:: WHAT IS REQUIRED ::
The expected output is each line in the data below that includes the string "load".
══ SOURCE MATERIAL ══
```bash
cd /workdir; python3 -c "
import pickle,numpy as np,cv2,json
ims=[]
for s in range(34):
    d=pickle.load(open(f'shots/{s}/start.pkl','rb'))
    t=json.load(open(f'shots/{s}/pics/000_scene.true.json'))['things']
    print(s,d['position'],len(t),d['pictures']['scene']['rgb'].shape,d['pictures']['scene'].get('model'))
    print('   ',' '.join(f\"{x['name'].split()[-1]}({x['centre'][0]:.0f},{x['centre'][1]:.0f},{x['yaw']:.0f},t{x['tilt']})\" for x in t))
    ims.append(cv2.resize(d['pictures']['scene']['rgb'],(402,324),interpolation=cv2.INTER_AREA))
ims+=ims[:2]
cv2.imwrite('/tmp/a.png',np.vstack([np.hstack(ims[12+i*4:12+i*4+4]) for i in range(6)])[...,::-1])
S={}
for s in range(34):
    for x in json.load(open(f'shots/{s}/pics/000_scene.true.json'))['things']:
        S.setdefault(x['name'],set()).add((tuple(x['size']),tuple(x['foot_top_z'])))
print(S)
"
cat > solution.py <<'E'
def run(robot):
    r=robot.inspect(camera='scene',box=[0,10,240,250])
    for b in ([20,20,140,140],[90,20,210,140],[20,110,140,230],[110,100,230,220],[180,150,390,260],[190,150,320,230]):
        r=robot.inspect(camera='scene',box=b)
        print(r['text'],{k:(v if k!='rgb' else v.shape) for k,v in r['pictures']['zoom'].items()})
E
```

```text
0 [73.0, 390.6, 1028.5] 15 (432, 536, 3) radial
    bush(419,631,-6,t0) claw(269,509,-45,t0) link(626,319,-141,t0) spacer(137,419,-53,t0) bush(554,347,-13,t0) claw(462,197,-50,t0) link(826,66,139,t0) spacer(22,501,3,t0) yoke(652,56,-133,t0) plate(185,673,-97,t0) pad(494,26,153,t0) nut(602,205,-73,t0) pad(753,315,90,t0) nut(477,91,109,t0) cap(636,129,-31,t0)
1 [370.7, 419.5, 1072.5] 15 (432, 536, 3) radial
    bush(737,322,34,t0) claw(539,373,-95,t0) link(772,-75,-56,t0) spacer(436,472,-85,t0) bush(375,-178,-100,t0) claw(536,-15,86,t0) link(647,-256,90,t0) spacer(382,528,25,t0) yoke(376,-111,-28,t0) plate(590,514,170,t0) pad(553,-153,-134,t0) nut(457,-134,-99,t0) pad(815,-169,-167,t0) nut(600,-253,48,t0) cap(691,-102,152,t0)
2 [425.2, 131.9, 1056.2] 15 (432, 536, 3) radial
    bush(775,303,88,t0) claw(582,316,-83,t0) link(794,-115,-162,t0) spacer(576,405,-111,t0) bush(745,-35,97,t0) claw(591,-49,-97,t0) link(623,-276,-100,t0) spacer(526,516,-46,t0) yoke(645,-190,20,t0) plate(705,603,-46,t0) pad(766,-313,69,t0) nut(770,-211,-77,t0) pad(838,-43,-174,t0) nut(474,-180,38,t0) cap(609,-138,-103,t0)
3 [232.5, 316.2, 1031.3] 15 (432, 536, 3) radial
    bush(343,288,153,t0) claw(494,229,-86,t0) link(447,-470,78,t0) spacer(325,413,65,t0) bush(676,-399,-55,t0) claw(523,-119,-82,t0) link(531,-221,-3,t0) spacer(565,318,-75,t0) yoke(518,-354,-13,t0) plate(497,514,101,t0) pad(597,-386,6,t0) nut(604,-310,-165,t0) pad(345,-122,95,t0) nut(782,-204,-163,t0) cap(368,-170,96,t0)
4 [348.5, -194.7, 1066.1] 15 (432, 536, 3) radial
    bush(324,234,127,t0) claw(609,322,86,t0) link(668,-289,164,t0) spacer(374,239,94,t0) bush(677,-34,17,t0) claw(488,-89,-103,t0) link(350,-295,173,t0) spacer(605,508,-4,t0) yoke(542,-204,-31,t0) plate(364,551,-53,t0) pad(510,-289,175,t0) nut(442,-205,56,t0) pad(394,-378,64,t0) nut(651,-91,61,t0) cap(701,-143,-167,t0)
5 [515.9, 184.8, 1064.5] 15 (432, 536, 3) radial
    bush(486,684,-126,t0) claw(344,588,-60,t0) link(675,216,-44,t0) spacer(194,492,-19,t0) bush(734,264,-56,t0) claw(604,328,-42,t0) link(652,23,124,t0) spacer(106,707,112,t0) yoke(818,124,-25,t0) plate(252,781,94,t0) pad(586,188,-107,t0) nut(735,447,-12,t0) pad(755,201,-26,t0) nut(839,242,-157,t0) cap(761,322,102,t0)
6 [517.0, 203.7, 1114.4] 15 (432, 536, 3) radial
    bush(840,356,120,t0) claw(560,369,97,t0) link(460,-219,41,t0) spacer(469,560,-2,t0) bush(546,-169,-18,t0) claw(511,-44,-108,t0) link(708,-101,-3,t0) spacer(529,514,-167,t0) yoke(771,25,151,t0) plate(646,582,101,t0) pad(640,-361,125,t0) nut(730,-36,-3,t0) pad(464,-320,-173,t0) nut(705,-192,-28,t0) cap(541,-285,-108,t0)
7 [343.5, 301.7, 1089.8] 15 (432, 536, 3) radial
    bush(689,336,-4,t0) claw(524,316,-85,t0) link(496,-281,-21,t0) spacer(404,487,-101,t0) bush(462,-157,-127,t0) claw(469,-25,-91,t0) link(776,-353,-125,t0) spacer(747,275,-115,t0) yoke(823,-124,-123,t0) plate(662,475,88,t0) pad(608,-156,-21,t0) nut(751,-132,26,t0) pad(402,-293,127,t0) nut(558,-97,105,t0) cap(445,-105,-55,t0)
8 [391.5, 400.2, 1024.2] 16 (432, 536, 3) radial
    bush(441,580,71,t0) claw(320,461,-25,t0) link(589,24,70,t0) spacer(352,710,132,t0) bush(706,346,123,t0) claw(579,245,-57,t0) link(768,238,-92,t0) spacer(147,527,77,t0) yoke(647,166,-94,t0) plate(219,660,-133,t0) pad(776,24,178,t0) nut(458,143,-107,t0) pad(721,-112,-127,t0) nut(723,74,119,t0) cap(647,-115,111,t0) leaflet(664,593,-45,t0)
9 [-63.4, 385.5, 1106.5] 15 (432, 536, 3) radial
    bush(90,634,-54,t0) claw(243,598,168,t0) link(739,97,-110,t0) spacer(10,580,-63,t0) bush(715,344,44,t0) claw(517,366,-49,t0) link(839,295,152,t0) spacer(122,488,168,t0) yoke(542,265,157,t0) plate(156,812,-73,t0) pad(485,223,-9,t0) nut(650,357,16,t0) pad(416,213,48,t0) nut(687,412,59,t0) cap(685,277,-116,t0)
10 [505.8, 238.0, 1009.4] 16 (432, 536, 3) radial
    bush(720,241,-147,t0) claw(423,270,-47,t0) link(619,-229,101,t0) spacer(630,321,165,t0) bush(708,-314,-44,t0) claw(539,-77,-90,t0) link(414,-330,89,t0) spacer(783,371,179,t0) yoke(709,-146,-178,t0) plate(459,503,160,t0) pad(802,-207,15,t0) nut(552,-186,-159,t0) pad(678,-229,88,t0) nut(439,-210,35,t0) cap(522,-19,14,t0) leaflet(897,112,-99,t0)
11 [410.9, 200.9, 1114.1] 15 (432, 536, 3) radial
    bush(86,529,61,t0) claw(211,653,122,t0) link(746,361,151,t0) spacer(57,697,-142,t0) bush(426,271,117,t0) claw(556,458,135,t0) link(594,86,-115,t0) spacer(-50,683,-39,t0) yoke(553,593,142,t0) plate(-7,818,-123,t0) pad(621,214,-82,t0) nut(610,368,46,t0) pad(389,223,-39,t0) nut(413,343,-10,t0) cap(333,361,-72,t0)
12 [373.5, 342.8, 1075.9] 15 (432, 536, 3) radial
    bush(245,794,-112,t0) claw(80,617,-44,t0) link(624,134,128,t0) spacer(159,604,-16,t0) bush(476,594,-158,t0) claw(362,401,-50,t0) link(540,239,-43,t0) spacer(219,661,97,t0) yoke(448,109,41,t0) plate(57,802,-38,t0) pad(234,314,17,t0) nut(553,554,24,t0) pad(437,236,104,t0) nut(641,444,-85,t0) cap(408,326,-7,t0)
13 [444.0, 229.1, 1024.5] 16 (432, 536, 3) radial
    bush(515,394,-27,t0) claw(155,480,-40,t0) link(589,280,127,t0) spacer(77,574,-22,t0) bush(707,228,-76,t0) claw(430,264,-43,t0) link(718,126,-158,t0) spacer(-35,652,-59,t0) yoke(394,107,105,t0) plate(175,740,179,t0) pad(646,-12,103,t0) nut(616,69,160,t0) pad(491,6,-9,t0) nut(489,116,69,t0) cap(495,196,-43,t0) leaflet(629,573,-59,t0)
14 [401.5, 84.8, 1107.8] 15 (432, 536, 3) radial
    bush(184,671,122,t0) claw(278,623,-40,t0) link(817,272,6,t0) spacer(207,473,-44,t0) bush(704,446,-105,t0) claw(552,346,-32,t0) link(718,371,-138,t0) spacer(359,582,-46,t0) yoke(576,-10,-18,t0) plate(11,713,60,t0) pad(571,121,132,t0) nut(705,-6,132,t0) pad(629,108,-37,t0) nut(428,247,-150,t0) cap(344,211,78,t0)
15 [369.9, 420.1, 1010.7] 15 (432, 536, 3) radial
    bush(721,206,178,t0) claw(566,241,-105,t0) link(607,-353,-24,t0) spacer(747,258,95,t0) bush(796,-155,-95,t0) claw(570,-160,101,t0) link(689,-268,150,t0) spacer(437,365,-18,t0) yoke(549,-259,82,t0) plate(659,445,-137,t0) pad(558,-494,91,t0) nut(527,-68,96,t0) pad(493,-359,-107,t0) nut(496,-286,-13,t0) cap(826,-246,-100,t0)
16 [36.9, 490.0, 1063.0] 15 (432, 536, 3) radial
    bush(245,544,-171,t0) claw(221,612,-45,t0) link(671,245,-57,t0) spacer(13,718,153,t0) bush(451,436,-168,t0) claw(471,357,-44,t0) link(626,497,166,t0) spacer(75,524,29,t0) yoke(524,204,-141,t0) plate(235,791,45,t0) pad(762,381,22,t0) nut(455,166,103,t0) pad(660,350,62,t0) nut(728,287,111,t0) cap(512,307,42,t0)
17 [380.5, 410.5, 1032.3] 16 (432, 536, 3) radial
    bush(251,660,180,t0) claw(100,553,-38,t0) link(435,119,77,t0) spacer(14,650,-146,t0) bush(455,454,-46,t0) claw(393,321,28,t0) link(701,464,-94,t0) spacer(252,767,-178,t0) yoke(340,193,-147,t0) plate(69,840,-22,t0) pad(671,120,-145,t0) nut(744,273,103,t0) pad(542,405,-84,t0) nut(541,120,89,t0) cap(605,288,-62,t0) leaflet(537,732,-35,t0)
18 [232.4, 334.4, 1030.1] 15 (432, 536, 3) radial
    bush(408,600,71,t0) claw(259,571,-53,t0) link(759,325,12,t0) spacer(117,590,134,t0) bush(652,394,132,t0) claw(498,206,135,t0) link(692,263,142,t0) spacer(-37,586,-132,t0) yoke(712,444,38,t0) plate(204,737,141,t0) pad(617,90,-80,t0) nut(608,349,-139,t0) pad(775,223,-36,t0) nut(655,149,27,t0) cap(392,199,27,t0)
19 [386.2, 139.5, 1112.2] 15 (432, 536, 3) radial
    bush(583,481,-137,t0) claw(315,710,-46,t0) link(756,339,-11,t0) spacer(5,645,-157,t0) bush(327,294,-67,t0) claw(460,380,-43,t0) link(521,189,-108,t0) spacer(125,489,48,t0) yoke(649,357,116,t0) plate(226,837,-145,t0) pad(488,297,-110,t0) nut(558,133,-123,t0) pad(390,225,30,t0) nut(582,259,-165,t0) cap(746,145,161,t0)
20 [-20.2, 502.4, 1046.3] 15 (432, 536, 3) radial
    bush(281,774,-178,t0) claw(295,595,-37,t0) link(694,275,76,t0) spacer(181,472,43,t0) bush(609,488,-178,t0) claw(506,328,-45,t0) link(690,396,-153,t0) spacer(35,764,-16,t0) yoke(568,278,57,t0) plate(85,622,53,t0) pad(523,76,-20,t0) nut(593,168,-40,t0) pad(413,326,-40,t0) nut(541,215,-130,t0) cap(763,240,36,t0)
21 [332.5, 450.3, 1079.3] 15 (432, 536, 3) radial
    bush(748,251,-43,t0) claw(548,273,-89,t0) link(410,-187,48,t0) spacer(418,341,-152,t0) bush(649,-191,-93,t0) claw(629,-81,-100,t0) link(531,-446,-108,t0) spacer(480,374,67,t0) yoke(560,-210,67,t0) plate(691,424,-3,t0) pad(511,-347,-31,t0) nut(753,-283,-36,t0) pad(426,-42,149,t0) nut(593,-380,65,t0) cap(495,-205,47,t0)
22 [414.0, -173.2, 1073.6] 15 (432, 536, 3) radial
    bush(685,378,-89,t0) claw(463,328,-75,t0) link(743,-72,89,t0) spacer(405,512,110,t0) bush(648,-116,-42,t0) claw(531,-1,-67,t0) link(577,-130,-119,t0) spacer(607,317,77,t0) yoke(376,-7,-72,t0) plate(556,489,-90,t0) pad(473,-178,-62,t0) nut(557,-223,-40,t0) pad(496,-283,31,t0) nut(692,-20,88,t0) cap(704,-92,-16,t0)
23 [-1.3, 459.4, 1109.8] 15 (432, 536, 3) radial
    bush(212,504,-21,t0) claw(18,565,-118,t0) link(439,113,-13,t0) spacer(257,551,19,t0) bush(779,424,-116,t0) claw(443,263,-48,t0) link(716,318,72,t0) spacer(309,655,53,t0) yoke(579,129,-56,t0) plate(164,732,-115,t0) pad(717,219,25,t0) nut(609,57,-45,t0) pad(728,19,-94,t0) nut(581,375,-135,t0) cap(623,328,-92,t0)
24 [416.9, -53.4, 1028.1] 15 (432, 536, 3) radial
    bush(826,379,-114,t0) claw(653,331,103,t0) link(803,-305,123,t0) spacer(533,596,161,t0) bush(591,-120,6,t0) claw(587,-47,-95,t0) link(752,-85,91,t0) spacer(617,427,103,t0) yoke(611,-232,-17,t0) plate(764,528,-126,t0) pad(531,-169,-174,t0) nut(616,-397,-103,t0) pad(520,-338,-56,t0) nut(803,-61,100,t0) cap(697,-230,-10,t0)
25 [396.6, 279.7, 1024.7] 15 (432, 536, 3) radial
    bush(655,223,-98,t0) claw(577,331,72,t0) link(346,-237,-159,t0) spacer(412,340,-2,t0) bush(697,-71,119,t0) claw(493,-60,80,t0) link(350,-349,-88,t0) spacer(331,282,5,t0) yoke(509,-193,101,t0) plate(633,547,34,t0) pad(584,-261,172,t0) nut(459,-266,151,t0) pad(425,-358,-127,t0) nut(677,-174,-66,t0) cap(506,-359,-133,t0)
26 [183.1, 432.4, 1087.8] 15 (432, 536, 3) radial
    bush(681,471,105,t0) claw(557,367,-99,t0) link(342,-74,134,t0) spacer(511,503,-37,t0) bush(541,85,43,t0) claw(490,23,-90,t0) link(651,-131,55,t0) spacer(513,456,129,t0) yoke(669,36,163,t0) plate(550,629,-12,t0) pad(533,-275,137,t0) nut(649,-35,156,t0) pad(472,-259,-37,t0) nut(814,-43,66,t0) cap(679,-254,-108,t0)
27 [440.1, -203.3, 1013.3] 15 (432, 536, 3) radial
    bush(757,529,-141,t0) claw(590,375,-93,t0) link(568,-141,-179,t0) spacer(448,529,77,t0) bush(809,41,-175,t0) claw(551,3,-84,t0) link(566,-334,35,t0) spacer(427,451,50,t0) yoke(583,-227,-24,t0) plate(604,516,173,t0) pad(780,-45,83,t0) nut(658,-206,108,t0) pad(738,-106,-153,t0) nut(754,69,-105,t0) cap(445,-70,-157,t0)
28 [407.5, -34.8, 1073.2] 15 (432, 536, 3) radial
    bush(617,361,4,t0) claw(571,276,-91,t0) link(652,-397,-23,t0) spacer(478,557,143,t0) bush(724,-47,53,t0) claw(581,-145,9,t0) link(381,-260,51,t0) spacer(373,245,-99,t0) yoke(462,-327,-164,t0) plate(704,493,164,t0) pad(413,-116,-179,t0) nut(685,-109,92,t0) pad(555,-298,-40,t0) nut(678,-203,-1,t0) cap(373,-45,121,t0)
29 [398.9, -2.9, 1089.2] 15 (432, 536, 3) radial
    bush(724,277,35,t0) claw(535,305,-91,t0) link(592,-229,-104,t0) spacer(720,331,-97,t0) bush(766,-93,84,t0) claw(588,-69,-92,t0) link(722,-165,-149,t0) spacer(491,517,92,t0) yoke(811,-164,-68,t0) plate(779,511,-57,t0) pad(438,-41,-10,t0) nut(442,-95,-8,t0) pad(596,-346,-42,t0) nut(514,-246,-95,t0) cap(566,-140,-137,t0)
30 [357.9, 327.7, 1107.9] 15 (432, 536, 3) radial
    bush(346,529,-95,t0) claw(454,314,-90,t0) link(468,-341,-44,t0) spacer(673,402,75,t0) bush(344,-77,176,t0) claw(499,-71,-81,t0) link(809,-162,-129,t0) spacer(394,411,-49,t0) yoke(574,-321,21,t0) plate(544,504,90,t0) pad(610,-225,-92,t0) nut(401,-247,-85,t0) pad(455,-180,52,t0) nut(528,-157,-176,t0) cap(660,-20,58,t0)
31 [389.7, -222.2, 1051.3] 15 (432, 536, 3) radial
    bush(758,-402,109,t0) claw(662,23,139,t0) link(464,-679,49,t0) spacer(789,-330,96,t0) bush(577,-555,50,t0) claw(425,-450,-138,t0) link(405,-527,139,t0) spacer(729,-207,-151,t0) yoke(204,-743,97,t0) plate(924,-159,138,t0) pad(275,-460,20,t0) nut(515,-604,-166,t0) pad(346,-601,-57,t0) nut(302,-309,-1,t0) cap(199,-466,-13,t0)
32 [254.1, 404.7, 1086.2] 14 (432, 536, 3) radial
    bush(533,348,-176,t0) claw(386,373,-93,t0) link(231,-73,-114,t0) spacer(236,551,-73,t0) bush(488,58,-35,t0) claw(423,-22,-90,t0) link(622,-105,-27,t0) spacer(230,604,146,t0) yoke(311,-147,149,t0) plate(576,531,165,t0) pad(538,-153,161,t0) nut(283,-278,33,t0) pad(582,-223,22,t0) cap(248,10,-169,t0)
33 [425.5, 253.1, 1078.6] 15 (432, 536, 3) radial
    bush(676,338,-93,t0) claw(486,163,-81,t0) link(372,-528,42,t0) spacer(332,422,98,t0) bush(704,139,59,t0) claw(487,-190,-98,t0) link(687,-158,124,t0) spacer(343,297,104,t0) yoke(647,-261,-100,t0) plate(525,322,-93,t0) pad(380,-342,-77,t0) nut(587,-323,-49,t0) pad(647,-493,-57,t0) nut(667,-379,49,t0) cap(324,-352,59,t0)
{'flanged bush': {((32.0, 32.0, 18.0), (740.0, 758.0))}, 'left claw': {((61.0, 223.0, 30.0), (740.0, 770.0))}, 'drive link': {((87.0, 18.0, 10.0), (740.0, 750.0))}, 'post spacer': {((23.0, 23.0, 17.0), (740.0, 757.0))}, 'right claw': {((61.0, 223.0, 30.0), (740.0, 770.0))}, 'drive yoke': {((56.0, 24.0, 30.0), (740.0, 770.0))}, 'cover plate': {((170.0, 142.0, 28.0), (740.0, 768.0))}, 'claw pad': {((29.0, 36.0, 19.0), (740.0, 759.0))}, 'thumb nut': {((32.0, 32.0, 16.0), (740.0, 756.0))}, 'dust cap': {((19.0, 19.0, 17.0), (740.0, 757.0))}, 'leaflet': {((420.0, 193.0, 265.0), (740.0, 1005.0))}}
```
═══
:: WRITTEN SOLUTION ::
    d=pickle.load(open(f'shots/{s}/start.pkl','rb'))
    t=json.load(open(f'shots/{s}/pics/000_scene.true.json'))['things']
    for x in json.load(open(f'shots/{s}/pics/000_scene.true.json'))['things']:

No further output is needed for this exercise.